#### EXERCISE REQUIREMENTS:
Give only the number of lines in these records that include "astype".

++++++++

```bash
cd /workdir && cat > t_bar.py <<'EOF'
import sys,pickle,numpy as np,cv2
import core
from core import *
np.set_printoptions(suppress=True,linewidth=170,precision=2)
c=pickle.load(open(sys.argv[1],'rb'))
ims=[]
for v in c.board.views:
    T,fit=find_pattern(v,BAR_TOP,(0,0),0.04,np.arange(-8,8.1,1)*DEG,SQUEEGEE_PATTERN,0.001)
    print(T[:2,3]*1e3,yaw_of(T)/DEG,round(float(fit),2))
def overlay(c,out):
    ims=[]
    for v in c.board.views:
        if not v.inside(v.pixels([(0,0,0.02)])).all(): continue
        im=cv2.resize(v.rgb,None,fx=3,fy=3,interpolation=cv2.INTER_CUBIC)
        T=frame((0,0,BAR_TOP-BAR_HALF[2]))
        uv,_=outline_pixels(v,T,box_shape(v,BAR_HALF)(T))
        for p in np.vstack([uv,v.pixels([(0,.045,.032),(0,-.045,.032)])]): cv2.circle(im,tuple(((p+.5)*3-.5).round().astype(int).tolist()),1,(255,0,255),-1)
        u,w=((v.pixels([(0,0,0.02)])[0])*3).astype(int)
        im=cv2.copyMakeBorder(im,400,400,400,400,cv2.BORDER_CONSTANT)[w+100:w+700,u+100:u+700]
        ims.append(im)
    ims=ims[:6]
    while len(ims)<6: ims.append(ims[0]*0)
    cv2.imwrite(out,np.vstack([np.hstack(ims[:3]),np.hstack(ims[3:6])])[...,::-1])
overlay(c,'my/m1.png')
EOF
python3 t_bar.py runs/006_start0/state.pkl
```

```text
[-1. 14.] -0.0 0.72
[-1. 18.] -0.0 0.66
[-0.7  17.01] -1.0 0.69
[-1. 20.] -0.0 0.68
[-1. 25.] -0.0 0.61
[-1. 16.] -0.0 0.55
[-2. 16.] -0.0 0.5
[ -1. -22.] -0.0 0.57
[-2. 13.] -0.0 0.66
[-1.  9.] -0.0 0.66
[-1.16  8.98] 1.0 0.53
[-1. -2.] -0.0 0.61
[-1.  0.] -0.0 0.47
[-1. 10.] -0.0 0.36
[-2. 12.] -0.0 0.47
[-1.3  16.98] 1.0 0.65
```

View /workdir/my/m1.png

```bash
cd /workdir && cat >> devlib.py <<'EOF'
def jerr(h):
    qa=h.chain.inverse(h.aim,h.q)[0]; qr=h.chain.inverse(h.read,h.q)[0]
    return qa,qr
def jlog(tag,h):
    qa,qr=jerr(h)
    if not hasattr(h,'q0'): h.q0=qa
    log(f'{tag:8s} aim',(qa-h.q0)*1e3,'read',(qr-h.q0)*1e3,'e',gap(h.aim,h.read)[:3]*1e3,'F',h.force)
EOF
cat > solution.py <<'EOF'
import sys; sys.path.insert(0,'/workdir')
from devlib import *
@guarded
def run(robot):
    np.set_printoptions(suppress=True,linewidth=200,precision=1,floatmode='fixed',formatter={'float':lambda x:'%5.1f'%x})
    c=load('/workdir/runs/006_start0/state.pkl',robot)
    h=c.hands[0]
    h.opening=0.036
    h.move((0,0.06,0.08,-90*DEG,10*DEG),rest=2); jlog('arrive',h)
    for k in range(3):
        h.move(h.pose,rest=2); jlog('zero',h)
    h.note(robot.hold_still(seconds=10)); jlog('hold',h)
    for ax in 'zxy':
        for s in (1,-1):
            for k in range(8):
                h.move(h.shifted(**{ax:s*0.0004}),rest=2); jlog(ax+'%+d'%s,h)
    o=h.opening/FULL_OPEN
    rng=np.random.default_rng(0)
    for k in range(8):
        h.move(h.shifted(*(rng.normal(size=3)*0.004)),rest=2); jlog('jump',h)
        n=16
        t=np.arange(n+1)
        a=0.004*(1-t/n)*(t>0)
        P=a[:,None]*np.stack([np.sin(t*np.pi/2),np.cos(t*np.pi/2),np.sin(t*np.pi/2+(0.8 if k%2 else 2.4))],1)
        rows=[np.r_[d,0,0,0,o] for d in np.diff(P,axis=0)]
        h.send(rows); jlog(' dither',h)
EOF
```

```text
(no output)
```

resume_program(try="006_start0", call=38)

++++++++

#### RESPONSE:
2